In other words, if you run a nuclear power plant that is connected to the Internet via an unauthenticated gateway and the government somehow learns of that fact, this EO would not allow the government to take any actions, other than to (a) inform you that you are operating designated critical infrastructure and (b) offer to enroll you in a program to have the government unidirectionally share nonclassified attack information with you.
In particular, CISPA contains no provisions that would enable the US Government to request private information from private companies. The information that CISPA allows private companies to share is limited to network attack data.
The idea that CISPA would be a vector for DHS and DOJ to get warrantless access to email and Facebook messages, though, is hyperbolic and more than a little silly, because DHS and DOJ already have a warrantless way to get most of that information --- court orders.

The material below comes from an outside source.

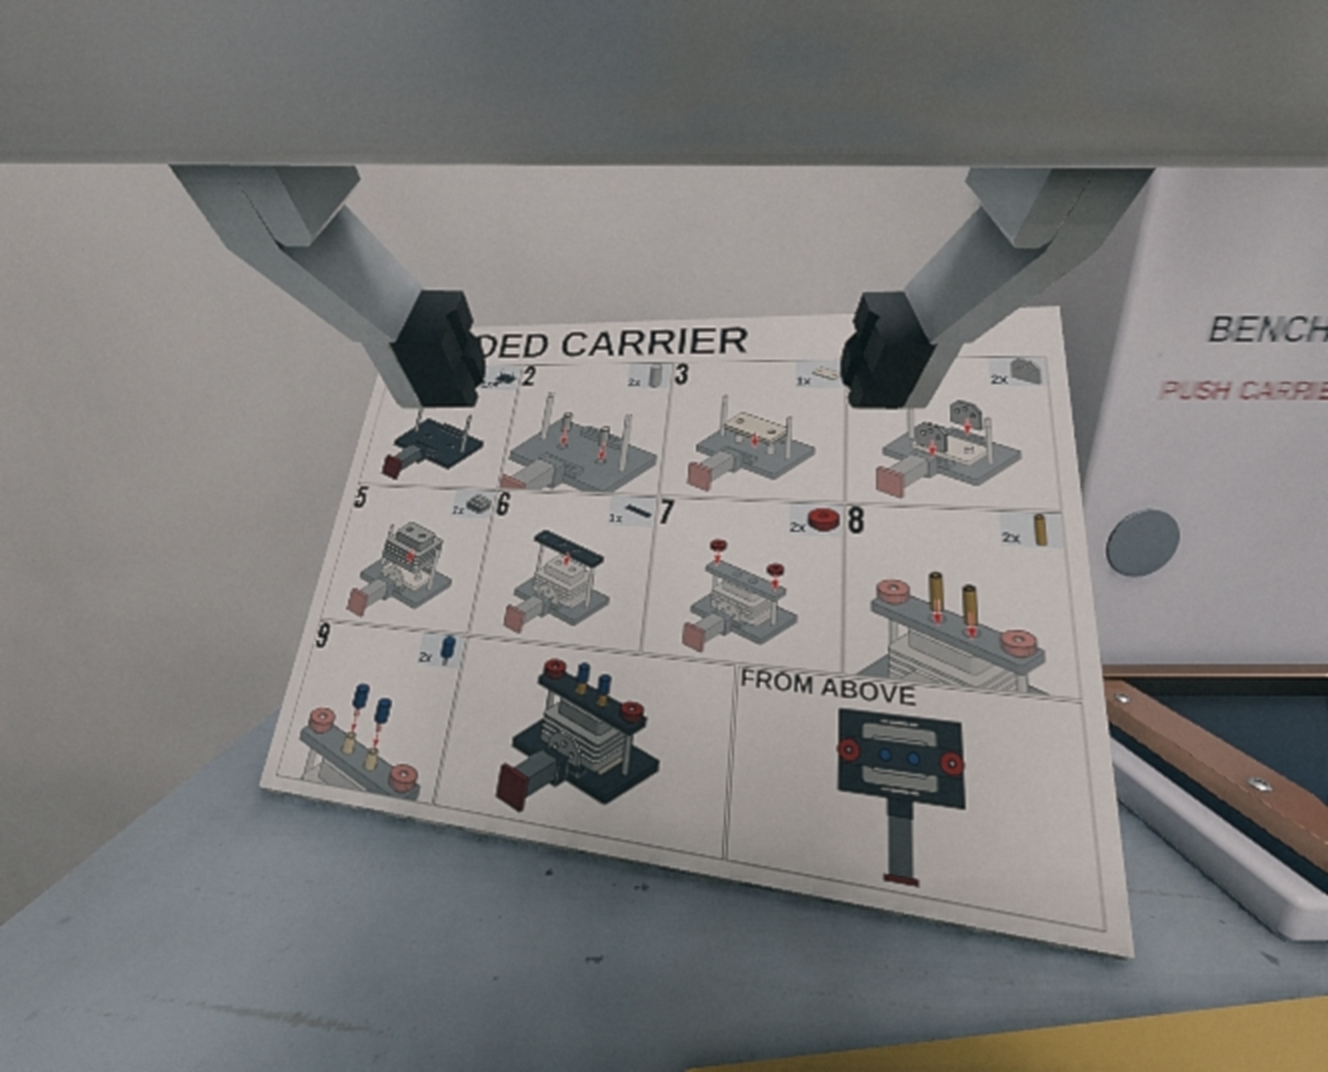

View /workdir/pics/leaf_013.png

It's ˙totally˙ reasonable to be concerned about the ease with which the government can get access to information via court orders. But that's a concern that's orthogonal to CISPA; if anyone meant CISPA as an an additive to the mechanisms the government already uses to get email, the bill would be written differently.
It is as always worth mentioning that CISPA is an opt-in measure.
I flagged this, for what it's worth. I upvoted other stories on the cybersecurity EO (I did a clause-by-clause comparison of the just-signed EO with last year's published EO draft, so it'd've been nice to have some place to discuss it). I flagged some other bad ones. And which one makes it to the front page of HN? This one. Sigh.